When you try to mate parts with dowels that are not perfectly aligned you will have problems. This is different than a joint that is pegged and drawn.I use glue, but no glue is necessary if their are two pegs in each mortise. I also glue the peg.
What happens in a draw bored joint is, the tenon is pulled towards the joint, the peg bends a little as it is banged thru.This results in a very tight joint as long as the tenon is cut a bit short. I cut the tenons about 1/8" short of the mortise depth.You can release any clamps as soon as the pegs are thru. Sometimes I don't bother with clamps at all.I think you should try it out on a scrap first, make one hole 1/32" offset, try another at 1/16". I use 3/8" pegs most of the time, I point them with the old time pencil sharpeners.You can whittle,sand,block plane, etc to point the pegs.
mike
In a previous discussion on this technique, a poster who did entensive restorations related that his experieince was when antiques were disassembled, parts with failed joinery using offsets tended to crush and weaken the peg. I've never used this approach but it seems to me if the only purpose if draw the joint tighter clamping and drilling and then inserting the peg while the joint is under clamp pressure should accomplish the same purpose.

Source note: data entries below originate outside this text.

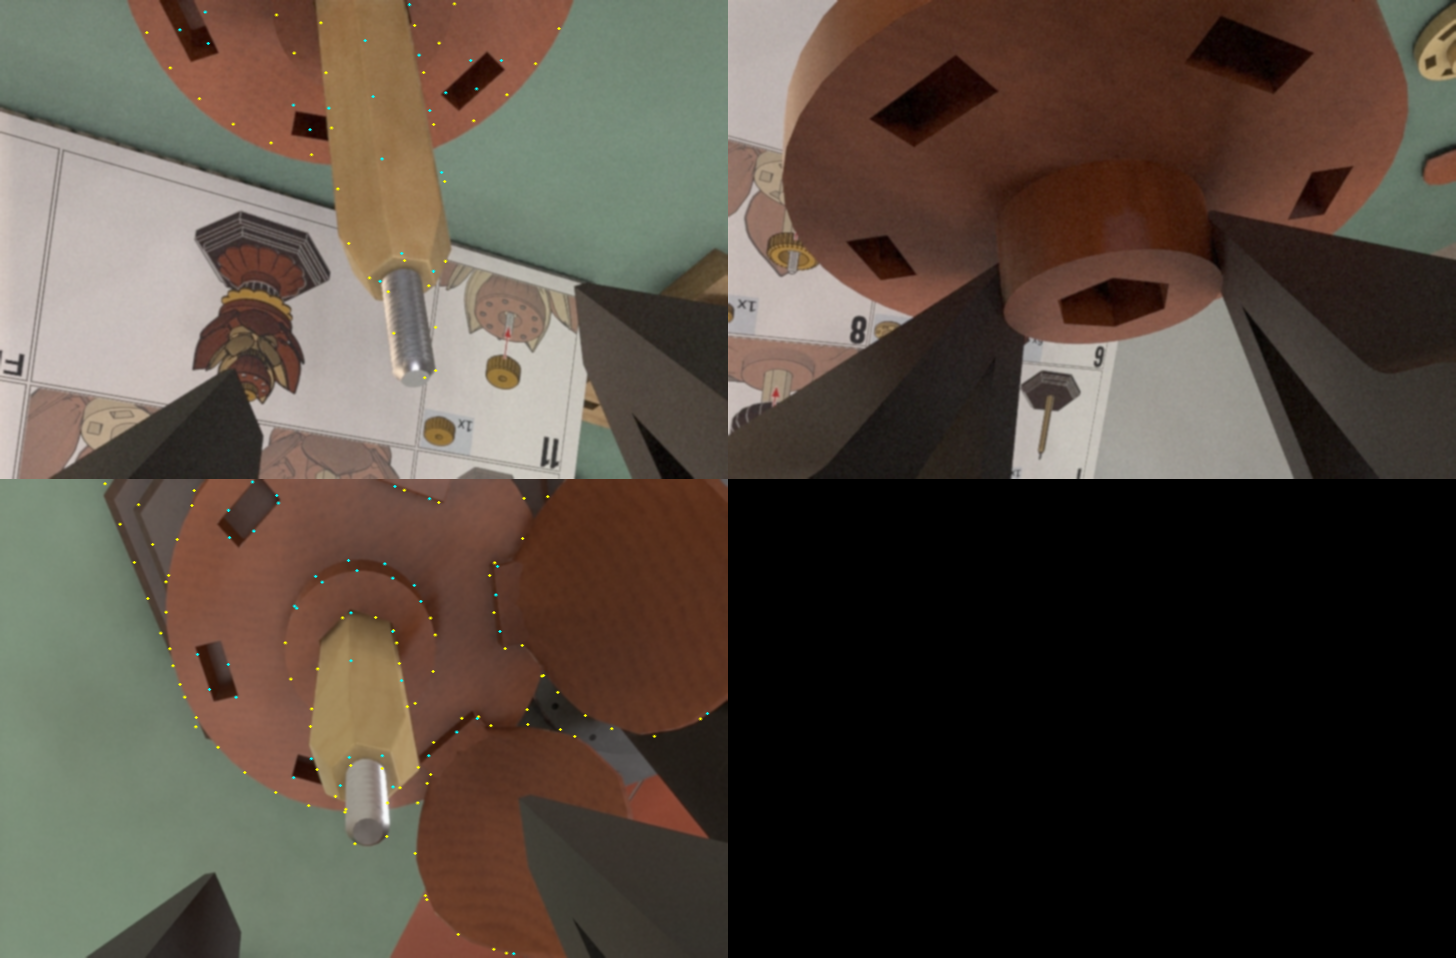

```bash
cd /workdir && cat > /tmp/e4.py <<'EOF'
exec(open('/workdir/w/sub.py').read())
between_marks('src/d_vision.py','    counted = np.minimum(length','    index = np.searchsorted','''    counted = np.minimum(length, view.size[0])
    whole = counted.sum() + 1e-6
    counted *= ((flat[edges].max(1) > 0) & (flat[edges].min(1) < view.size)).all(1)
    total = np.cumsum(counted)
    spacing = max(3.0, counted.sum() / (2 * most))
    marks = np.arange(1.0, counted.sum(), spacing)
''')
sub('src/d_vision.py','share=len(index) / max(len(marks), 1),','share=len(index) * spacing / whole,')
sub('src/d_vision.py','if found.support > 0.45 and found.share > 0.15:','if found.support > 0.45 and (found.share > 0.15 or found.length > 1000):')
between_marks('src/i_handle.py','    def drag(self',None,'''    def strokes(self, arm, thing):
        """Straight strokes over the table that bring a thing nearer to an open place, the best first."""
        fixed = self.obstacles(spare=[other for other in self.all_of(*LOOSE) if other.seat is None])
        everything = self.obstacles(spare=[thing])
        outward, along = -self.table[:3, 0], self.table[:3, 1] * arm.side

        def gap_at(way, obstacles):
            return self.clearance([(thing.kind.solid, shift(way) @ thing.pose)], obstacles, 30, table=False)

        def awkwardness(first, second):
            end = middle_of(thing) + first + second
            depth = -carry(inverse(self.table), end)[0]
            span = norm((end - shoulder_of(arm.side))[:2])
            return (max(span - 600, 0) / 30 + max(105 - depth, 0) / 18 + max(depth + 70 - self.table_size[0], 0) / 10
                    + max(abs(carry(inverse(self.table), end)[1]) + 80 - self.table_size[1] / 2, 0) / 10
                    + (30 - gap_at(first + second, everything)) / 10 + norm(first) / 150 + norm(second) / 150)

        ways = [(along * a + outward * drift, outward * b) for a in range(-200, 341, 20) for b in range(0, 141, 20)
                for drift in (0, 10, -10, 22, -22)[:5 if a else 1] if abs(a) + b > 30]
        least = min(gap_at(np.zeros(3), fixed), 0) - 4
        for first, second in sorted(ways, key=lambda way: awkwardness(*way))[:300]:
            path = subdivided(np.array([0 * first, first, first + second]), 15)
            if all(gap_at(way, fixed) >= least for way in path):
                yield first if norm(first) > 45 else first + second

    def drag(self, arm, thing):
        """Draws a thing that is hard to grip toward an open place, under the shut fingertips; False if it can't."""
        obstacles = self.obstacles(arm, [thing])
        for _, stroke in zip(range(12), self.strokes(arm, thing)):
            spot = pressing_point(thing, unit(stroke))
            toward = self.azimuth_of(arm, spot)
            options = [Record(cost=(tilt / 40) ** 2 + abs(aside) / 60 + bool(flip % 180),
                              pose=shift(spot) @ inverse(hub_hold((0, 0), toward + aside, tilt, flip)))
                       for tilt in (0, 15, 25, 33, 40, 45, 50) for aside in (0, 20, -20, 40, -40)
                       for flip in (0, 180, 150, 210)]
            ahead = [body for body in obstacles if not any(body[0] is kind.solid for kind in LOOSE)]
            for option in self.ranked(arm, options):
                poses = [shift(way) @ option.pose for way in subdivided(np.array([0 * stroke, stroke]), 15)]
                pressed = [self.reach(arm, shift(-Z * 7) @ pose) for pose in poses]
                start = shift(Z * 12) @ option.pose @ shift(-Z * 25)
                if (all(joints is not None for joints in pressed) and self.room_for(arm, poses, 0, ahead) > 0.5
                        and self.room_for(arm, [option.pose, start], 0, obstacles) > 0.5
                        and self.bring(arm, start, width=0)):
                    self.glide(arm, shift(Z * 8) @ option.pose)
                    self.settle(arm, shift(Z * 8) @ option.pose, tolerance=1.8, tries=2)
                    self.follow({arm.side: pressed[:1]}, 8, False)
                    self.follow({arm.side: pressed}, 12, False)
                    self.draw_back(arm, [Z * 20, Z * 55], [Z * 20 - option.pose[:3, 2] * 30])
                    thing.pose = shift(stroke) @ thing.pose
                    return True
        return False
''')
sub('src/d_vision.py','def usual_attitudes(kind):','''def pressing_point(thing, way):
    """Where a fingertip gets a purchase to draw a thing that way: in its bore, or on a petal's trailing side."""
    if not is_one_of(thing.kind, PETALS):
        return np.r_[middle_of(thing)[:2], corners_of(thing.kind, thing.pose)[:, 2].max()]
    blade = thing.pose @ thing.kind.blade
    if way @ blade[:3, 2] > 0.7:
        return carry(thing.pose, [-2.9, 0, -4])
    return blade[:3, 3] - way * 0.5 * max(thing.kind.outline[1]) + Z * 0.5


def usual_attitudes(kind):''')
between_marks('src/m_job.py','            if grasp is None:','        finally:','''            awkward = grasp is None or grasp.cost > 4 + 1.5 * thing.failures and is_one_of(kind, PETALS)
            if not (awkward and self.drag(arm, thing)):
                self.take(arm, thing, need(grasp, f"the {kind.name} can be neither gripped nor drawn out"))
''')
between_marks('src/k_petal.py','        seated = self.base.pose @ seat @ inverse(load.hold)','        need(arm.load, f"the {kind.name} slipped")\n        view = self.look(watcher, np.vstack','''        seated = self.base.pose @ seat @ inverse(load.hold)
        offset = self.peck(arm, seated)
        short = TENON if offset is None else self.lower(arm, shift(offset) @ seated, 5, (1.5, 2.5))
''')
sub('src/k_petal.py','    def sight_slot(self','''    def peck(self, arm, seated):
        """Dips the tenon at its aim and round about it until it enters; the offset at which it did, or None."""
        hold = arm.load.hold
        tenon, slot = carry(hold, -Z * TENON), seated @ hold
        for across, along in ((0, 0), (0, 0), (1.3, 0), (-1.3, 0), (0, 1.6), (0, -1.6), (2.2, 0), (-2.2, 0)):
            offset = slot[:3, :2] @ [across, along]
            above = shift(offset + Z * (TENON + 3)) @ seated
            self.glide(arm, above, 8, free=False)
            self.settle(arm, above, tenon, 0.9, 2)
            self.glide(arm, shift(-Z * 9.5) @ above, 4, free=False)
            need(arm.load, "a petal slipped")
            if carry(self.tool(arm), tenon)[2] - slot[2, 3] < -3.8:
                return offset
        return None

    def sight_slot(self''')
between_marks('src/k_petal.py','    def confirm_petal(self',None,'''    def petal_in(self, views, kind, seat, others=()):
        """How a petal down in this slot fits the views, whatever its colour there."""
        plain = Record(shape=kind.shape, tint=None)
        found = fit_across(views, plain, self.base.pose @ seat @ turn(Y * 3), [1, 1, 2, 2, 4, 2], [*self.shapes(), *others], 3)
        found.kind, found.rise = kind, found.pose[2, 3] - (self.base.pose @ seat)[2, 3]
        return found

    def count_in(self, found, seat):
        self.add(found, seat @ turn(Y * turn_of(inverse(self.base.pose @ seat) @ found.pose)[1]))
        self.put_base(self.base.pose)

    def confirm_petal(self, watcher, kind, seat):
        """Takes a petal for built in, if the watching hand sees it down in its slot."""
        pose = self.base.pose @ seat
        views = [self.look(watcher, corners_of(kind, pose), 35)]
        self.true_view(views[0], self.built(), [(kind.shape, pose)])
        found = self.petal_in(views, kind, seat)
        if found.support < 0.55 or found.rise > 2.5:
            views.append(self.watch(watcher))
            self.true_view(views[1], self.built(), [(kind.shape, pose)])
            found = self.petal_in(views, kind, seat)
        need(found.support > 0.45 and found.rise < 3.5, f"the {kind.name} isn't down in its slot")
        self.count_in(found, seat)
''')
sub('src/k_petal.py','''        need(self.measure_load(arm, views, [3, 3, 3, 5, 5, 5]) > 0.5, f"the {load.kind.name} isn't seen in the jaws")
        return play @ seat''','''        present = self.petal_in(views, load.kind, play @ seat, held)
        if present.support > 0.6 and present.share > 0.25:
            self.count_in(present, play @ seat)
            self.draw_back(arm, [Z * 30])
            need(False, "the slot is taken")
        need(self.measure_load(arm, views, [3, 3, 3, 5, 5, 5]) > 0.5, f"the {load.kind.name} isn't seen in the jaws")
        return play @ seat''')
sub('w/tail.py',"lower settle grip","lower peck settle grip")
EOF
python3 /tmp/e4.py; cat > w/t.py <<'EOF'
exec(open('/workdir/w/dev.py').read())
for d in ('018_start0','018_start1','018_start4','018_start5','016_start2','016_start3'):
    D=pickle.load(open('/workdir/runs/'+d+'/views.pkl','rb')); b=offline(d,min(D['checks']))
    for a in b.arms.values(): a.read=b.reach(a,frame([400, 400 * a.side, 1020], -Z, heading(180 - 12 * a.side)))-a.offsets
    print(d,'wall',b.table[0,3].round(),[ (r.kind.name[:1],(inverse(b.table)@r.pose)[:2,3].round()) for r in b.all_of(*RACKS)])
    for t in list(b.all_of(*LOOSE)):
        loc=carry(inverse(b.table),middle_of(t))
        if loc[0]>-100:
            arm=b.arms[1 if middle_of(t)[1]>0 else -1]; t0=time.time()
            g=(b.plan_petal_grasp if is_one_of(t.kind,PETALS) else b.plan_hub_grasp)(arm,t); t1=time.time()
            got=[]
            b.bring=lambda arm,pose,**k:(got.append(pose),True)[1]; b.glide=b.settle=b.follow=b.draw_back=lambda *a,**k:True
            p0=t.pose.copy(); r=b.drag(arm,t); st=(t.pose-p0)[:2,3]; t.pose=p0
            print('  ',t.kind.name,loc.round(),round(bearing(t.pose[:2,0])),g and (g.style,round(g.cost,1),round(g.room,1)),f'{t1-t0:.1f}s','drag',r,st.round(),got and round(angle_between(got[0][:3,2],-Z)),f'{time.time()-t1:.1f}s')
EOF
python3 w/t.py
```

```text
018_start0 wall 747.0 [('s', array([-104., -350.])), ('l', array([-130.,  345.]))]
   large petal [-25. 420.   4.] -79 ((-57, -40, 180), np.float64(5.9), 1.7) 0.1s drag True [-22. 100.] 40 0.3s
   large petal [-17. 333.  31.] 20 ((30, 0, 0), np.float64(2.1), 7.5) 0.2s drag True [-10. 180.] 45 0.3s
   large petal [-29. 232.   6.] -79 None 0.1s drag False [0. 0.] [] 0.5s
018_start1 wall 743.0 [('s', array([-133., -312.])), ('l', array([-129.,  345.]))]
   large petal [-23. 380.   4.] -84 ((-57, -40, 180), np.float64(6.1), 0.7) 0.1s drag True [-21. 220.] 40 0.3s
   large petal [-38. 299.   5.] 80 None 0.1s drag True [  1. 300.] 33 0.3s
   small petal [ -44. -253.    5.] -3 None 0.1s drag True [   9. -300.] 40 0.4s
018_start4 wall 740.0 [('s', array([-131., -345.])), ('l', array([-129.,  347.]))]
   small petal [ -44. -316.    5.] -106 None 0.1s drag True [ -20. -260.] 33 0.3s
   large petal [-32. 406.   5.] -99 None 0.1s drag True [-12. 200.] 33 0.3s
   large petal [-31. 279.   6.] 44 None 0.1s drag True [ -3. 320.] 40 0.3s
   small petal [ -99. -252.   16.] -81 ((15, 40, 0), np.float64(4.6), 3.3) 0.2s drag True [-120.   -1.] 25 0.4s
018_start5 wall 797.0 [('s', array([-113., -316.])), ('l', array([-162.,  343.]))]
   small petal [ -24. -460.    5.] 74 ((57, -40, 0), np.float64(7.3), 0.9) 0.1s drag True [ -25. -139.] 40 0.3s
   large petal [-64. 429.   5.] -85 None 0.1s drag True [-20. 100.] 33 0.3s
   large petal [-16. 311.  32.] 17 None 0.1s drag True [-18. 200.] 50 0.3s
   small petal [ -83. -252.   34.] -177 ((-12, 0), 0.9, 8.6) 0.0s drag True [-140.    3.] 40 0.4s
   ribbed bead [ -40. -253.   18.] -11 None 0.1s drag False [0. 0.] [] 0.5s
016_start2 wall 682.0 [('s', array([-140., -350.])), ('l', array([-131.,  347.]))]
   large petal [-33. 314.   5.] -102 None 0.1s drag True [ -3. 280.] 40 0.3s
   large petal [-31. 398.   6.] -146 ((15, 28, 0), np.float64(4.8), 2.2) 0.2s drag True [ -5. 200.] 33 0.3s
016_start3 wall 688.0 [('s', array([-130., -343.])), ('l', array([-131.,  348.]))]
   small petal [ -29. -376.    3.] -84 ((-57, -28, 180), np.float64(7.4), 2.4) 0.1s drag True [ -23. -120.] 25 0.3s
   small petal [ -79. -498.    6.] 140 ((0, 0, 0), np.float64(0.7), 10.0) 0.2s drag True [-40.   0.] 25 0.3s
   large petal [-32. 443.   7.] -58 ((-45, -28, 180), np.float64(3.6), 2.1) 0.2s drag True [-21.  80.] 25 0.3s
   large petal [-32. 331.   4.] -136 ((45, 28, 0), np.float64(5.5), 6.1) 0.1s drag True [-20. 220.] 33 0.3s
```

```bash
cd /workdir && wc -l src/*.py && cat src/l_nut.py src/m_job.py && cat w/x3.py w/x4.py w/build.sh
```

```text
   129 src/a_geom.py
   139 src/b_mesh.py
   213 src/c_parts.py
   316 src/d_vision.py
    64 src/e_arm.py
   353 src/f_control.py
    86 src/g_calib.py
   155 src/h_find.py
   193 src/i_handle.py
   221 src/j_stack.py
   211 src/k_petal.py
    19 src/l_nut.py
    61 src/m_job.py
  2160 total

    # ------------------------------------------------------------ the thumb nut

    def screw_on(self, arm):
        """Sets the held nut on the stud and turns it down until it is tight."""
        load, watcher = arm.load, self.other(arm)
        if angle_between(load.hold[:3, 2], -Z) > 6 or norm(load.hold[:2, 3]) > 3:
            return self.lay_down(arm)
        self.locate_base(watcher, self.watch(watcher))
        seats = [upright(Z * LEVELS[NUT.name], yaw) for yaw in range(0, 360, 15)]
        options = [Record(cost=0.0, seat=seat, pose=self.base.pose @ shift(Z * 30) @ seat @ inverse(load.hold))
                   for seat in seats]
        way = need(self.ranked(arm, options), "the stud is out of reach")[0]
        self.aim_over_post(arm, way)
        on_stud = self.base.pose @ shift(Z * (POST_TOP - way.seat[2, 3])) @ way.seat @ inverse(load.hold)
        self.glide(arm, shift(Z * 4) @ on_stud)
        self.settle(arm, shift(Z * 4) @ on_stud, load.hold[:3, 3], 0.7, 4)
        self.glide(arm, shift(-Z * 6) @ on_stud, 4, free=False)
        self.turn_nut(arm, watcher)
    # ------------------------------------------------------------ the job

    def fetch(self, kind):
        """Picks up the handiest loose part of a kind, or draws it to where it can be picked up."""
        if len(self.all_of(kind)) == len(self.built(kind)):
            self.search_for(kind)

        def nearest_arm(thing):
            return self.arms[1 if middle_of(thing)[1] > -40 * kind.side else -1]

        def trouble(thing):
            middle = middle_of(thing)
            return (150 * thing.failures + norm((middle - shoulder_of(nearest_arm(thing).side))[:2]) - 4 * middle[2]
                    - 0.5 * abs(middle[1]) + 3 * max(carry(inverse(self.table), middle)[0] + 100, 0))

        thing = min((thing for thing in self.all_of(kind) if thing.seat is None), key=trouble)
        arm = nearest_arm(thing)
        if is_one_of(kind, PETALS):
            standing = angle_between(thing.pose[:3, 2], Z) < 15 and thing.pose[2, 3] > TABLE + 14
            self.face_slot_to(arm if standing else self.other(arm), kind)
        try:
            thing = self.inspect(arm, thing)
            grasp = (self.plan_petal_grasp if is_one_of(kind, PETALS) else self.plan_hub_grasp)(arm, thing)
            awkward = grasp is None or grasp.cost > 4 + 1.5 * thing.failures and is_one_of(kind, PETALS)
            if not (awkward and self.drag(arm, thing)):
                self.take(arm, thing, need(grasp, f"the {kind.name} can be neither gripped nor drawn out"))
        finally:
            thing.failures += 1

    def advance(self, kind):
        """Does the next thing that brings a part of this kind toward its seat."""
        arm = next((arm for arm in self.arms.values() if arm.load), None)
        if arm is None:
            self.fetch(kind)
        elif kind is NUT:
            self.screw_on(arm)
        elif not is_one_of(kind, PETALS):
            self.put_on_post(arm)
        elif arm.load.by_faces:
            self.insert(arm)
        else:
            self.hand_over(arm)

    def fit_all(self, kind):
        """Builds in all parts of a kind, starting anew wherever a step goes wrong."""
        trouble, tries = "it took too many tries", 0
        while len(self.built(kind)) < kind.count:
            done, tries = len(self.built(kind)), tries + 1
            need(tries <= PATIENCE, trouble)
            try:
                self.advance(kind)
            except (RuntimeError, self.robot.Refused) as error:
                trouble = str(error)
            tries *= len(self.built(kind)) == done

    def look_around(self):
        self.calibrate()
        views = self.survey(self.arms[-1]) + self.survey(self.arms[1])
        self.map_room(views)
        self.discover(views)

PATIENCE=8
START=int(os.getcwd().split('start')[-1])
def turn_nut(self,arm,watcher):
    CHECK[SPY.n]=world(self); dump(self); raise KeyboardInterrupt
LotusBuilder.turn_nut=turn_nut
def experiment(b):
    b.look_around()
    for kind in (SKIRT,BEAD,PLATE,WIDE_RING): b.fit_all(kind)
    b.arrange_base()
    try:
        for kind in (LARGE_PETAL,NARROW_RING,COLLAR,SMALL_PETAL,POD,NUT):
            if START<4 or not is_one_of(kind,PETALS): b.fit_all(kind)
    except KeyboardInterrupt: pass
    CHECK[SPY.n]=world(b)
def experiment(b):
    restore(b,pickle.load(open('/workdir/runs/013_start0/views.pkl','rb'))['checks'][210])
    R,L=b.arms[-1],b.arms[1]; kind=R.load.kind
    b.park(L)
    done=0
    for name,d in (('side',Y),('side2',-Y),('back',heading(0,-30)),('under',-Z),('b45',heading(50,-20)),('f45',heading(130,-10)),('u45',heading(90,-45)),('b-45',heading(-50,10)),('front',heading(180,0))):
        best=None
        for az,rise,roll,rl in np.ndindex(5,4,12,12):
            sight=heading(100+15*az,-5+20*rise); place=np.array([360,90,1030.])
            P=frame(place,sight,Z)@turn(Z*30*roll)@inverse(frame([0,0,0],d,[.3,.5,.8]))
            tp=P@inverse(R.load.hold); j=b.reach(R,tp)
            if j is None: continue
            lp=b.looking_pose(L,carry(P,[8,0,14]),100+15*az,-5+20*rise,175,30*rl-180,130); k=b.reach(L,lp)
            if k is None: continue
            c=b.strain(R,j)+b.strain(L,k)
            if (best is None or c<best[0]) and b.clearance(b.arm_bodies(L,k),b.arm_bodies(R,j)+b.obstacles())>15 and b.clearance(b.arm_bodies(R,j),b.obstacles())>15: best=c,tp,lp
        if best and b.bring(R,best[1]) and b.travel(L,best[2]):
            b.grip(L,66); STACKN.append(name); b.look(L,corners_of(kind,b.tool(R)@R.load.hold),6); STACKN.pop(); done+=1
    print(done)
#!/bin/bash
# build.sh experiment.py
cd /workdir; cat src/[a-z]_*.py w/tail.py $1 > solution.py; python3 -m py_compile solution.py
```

I agree with the 2 previous messages. If the joint is glued and tightly clamped, drilling for the peg straight through at that point, and hammering in a tightly-fitting peg will achieve the intended effect.
But pegging using the offset method can achieve joinery that needs no glue at all.
It's very important to drill the cheek of the mortise piece as close to the shoulder of the tenon as possible. If the peg is too close to the end of the tenon (too far away from the shoulder) the small amount of tenon endgrain from the peg to the end of the tenon can pop out. This can easily happen with a through mortise and even in a closed mortise (which, even though closed, should have space between the end of the tenon and the blind end of the mortise).
Conversely, if the peg is too close to the tenon shoulder, the side grain of the mortise piece can be compromised.
Rich
Edited 7/15/2005 5:29 pm ET by Rich14
Another nicety about the technique:
This method of joinery predates the age of modern glues and was probably used partly due to bad experiences with glue failure. (Although it's hard to believe that practitioners of this method did not have hide glue at their disposal).
Round dowels are a "modern" development. Pegging was usually done with pegs of square cross section. (actually, they were not perfectly square. Being hand-made they may have had a few more sides than 4, but they were not round.) The holes were round, of course.
The square peg is slightly larger than the round hole. When driven home, the "corners" of the peg dig into the circumference of the hole, crushing the tissue of the mortise piece cheeks minutely, securing the peg.
The effect is delightful and looks very nice. I always use square cross section pegs, cut from the same hardwood as the piece, or a contrasting hardwood, when pinning a M&T joint. Never, ever use preformed (*ugh*) dowel material.
Rich
"....the "corners" of the peg dig into the circumference of the hole, crushing the tissue of the mortise piece cheeks minutely, securing the peg."
If the pegs are going to show, when you plane the pegs flush does not the "deformed" hole detract from the effect or are you leaving the pegs proud and beveling the edges?
Edited 7/15/2005 5:24 pm ET by Doug
Doug,
I always leave the pegs proud - thanks for bringing that up.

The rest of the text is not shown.